Department

Electrical and Computer Engineering

Major

Electrical Engineering

Research Advisor

Dua, Rohit, 1977-

Advisor's Department

Electrical and Computer Engineering

Funding Source

OURE and Self Funded

Abstract

The Deconstructed 555 Timer and Application Circuits for Interactive Educational Experience offers interactional implementation of three fully discrete 555 Timer example circuits. The research project goal was to gain knowledge of the 555 Timer by deconstructing the device down to the component level. Three independent example application circuits, which showcase the application versatility of the 555 Timer in different modes, include Monostable, Astable, and Bistable circuits. Each mode has a hardware interface that can be used to adjust the operation of the 555 Timer allowing for a full interactive experience. The user can observe the differences in the internal working of the 555 Timer for the implemented applications. The built product is an educational and engaging interactive board which uses LEDs and LCD displays to describe the internal functionality of a 555 Timer and its application versatility. The undergraduate research concentrated on building skills in circuit design and product development.

Biography

Preston Carroll started out by earning an Associates Degree in Industrial Maintenance Technology at OTC. After a break from school he realized what trully interested him and set out to earn his Bachelors Degree in Electrical Engineering. Having experienced many odd jobs up to that point, he then obtained an internship at John Deere as a quality engineer. Through his journey back to college he also decided to pursue a minor in Computer Engineering and took up the position as a teaching assistant for the Circuits I Laboratory. His love for learning and helping others has helped fuel him through this long journey which brings us to the present day where he and two fellow students undertook the responsibility of an OURE project to build a discrete 555 Timer that shows the architecture and modes of the infamous IC.
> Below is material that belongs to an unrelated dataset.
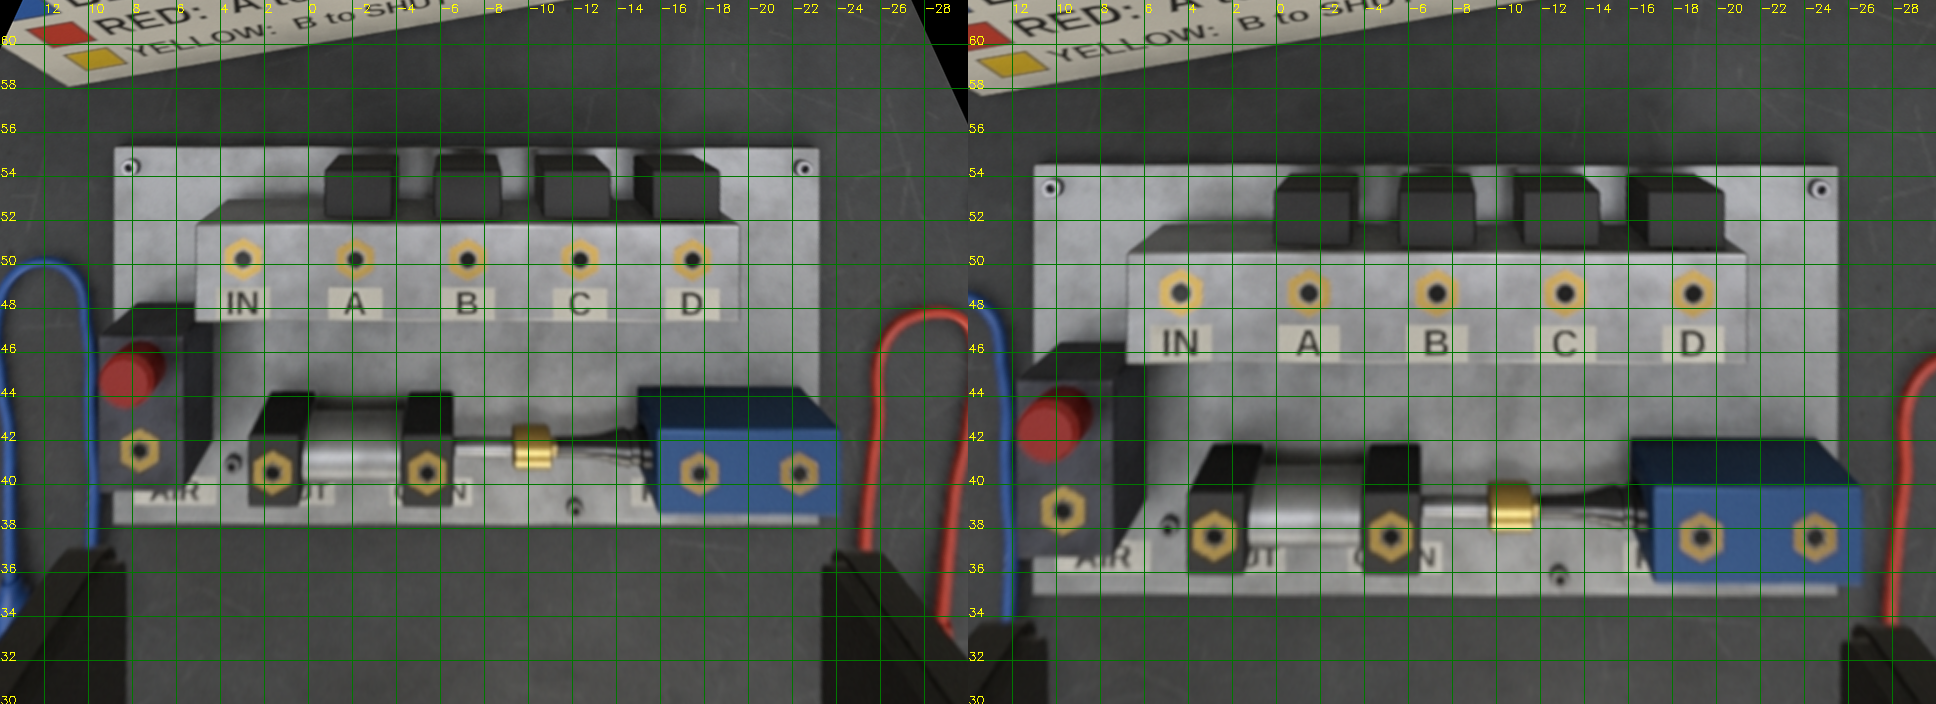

In 2022, Benjamin Cuebas graduated from Ozarks Technical Community College with an Associate's degree in Electrical Engineering. Since then, he has been taking Electrical Engineering courses at the Missouri State University Cooperative Engineering program and expects to graduate with his BS in spring 2025. Benjamin has worked as an electrician and electronics technician during his pursuit of an EE degree. In the summer of 2023, he did his first engineering internship, where he designed test equipment for RF MM/Cs. Currently, Benjamin stays busy with schoolwork, OUREs, Embedded Systems Club, and by participating in the Missouri State University IEEE student chapter.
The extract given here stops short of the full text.